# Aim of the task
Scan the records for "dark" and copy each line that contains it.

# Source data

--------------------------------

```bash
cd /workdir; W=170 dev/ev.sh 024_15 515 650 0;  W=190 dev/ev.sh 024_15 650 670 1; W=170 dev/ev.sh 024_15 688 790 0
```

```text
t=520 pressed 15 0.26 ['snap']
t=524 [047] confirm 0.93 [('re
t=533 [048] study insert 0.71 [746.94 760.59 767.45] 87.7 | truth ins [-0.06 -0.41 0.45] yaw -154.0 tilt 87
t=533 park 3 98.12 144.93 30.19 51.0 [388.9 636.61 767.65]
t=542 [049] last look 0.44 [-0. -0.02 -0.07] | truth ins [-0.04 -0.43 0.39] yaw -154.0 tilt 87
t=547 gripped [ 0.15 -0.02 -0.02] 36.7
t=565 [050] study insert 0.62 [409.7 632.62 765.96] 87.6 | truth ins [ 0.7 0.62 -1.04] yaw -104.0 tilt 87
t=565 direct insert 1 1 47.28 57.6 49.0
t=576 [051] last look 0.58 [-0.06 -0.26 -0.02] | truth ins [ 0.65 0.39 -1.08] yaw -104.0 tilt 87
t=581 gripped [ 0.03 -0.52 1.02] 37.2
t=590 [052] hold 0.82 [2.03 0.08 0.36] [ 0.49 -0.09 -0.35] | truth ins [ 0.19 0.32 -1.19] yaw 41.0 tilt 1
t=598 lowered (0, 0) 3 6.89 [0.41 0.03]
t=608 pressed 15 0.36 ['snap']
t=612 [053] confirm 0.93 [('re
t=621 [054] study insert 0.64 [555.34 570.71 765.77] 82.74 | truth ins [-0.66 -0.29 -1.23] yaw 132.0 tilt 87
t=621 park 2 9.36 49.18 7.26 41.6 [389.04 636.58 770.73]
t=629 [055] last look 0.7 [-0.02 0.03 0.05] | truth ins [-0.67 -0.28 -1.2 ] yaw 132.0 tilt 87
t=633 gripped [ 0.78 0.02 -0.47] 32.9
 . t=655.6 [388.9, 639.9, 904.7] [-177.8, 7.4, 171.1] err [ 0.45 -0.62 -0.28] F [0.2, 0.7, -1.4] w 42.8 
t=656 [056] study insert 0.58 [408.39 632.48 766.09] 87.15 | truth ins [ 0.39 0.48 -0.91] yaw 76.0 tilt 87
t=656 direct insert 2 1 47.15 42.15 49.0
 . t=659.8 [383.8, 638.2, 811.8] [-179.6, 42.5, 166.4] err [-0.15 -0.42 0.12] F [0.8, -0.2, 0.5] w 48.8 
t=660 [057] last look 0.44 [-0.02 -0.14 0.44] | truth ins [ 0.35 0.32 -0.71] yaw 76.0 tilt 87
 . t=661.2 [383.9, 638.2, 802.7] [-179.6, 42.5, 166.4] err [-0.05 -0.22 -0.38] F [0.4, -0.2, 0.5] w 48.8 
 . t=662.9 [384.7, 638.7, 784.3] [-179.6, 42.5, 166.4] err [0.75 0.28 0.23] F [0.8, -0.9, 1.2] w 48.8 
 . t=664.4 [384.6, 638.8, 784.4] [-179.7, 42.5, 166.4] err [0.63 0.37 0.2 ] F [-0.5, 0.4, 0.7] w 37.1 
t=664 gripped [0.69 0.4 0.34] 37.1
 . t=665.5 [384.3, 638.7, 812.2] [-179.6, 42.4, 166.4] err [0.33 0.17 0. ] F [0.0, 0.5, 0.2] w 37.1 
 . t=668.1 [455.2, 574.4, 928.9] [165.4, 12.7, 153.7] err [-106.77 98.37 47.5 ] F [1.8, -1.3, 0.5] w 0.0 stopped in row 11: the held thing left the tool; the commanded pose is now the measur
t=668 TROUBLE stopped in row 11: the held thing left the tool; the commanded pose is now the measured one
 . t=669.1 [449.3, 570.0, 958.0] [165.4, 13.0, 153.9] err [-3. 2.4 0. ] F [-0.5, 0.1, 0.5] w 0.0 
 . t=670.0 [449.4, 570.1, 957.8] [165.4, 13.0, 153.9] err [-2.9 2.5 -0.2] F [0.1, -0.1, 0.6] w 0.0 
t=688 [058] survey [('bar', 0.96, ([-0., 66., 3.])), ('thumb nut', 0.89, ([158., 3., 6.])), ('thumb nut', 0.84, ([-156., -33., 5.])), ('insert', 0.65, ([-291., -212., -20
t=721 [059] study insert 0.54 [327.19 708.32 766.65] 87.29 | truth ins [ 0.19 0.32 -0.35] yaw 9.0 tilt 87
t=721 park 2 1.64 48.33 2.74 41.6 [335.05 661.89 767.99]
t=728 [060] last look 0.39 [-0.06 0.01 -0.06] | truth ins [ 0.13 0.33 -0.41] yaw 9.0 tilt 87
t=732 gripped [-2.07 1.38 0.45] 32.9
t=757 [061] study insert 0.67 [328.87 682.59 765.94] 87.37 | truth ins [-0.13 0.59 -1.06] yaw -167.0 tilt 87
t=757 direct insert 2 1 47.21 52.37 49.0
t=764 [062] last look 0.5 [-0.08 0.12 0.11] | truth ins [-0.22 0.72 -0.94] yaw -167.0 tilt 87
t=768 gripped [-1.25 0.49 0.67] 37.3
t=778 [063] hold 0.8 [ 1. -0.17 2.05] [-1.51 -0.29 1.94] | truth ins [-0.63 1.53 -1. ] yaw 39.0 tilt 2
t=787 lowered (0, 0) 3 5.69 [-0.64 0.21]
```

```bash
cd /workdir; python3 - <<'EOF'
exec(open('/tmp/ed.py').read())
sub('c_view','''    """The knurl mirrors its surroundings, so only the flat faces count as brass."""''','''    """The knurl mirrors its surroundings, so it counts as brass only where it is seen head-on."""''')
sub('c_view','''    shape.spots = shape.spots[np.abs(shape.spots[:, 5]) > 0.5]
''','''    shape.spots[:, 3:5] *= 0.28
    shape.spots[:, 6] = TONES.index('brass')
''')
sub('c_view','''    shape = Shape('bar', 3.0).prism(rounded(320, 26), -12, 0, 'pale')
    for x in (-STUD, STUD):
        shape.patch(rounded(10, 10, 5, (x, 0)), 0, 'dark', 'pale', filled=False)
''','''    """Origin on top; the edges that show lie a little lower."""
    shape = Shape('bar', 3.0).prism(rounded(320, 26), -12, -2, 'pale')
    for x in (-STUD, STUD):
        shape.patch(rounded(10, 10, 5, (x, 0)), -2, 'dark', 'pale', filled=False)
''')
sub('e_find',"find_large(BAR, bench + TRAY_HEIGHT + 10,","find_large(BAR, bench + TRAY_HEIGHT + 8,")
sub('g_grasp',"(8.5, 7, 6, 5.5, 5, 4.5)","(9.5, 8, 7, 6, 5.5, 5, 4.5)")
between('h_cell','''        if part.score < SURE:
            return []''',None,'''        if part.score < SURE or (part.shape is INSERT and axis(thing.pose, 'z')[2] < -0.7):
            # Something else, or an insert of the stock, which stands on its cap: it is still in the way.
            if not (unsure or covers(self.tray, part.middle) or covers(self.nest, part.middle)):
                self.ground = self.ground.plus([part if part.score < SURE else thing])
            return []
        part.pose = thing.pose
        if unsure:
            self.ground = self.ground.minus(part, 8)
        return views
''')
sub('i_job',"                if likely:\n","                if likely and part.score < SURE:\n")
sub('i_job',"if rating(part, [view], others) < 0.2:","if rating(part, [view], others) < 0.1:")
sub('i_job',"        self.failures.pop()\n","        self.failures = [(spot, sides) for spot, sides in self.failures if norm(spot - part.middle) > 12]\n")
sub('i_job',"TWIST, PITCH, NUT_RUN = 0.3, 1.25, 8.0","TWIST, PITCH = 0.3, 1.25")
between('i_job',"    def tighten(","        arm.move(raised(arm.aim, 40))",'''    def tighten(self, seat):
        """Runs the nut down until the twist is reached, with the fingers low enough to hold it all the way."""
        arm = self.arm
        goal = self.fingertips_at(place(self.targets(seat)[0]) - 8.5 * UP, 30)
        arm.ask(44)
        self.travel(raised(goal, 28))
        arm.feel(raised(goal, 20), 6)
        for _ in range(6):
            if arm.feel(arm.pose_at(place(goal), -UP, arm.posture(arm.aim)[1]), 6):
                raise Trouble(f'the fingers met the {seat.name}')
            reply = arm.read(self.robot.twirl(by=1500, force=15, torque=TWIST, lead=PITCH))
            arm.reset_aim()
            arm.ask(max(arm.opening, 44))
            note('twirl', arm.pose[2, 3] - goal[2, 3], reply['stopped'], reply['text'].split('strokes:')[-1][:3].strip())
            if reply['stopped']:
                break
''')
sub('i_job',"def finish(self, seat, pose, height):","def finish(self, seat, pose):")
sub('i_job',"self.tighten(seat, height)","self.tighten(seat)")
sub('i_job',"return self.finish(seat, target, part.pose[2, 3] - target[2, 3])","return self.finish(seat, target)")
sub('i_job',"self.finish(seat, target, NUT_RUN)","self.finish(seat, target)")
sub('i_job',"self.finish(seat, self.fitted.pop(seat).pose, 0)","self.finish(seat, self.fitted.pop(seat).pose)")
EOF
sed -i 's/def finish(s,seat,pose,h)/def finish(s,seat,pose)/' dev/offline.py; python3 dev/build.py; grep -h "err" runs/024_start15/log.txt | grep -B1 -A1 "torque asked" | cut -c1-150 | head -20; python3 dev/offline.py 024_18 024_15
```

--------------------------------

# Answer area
        shape.patch(rounded(10, 10, 5, (x, 0)), 0, 'dark', 'pale', filled=False)
        shape.patch(rounded(10, 10, 5, (x, 0)), -2, 'dark', 'pale', filled=False)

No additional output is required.